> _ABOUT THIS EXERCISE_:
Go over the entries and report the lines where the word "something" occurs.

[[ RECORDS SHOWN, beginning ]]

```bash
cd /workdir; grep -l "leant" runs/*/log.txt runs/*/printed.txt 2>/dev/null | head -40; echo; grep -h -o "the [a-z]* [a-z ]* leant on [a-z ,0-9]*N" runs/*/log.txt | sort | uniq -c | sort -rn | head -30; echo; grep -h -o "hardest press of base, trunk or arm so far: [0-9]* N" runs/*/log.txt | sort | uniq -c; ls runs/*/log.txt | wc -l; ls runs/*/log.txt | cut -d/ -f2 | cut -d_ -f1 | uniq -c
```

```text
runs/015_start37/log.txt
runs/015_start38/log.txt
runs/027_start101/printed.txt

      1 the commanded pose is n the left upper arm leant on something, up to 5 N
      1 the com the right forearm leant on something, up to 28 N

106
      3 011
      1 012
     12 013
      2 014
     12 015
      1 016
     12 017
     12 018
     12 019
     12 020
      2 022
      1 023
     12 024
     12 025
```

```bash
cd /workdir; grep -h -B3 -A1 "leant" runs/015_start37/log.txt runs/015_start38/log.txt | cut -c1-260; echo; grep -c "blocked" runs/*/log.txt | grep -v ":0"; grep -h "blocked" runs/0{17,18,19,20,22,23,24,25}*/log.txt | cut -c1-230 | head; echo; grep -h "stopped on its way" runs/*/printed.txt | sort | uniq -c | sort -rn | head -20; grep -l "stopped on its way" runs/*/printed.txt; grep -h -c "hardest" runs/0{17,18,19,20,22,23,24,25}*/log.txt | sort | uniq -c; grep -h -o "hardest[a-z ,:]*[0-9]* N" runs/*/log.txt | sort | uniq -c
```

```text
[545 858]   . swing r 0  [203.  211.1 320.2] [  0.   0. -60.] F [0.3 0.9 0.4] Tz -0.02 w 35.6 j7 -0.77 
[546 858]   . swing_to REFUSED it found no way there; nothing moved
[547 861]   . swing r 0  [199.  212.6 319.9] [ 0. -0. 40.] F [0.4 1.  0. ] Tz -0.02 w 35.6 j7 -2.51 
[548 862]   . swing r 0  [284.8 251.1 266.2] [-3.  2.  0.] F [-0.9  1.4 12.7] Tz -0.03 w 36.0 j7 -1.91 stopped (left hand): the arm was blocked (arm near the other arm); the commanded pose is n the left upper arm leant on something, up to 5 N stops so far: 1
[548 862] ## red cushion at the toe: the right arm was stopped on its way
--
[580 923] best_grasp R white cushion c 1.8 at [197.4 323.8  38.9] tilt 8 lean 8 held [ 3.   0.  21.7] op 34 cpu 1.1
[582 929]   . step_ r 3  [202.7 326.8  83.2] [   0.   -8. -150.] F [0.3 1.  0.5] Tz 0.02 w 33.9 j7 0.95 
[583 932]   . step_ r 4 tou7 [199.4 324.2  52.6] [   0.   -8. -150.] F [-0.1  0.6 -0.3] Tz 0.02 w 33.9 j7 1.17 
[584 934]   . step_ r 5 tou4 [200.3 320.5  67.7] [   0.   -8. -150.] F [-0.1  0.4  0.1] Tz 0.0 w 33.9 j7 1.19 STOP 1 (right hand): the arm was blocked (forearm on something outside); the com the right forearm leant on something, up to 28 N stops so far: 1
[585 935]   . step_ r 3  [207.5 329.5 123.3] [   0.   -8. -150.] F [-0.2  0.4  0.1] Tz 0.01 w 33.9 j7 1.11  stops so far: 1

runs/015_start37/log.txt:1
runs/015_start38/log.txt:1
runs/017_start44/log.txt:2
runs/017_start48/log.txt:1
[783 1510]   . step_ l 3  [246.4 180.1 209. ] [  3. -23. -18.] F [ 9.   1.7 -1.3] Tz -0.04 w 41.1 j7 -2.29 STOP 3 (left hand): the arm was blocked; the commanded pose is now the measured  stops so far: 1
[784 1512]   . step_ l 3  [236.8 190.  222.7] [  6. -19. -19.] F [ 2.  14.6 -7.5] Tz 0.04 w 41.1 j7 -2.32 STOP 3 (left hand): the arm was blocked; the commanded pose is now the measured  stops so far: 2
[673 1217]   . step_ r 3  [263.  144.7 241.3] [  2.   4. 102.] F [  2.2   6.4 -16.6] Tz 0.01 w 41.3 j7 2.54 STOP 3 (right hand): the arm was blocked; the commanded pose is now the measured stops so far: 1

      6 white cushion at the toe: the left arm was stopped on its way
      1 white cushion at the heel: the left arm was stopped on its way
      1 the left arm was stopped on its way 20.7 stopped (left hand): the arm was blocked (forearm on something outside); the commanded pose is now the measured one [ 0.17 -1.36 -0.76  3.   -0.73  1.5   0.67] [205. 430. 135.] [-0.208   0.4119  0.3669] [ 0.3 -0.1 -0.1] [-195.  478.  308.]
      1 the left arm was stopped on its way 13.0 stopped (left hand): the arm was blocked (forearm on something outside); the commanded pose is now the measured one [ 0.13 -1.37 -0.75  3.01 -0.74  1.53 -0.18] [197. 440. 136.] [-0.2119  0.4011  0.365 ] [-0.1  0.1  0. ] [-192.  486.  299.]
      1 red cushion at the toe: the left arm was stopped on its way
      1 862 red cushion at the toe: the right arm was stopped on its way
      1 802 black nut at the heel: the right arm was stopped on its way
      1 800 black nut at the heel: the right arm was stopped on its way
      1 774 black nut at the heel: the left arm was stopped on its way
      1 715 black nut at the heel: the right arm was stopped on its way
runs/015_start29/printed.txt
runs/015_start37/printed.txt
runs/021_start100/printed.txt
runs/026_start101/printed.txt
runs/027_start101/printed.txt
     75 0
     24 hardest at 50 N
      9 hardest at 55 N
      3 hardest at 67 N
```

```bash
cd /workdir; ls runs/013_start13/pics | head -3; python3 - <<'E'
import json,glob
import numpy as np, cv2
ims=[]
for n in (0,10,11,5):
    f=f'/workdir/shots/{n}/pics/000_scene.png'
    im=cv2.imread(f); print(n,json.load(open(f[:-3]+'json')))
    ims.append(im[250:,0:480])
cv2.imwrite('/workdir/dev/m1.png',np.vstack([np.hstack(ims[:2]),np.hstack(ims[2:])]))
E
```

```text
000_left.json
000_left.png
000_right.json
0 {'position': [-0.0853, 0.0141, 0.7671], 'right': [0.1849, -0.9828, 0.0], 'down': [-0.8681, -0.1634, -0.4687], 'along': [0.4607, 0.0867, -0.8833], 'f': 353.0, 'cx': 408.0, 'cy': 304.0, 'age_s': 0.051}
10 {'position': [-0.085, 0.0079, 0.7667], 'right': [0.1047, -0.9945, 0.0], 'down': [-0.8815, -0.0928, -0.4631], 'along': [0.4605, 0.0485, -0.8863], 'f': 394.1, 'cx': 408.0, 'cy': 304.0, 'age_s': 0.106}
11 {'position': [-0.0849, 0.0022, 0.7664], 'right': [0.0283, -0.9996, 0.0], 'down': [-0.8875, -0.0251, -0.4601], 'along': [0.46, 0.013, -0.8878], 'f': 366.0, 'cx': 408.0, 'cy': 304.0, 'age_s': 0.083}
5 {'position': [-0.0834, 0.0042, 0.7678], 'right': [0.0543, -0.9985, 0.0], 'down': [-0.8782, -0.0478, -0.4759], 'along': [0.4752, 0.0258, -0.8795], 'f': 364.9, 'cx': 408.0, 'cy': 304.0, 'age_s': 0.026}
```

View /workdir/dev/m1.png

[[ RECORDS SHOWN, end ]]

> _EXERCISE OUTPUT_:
      1 the commanded pose is n the left upper arm leant on something, up to 5 N
      1 the com the right forearm leant on something, up to 28 N
[548 862]   . swing r 0  [284.8 251.1 266.2] [-3.  2.  0.] F [-0.9  1.4 12.7] Tz -0.03 w 36.0 j7 -1.91 stopped (left hand): the arm was blocked (arm near the other arm); the commanded pose is n the left upper arm leant on something, up to 5 N stops so far: 1
[584 934]   . step_ r 5 tou4 [200.3 320.5  67.7] [   0.   -8. -150.] F [-0.1  0.4  0.1] Tz 0.0 w 33.9 j7 1.19 STOP 1 (right hand): the arm was blocked (forearm on something outside); the com the right forearm leant on something, up to 28 N stops so far: 1
      1 the left arm was stopped on its way 20.7 stopped (left hand): the arm was blocked (forearm on something outside); the commanded pose is now the measured one [ 0.17 -1.36 -0.76  3.   -0.73  1.5   0.67] [205. 430. 135.] [-0.208   0.4119  0.3669] [ 0.3 -0.1 -0.1] [-195.  478.  308.]
      1 the left arm was stopped on its way 13.0 stopped (left hand): the arm was blocked (forearm on something outside); the commanded pose is now the measured one [ 0.13 -1.37 -0.75  3.01 -0.74  1.53 -0.18] [197. 440. 136.] [-0.2119  0.4011  0.365 ] [-0.1  0.1  0. ] [-192.  486.  299.]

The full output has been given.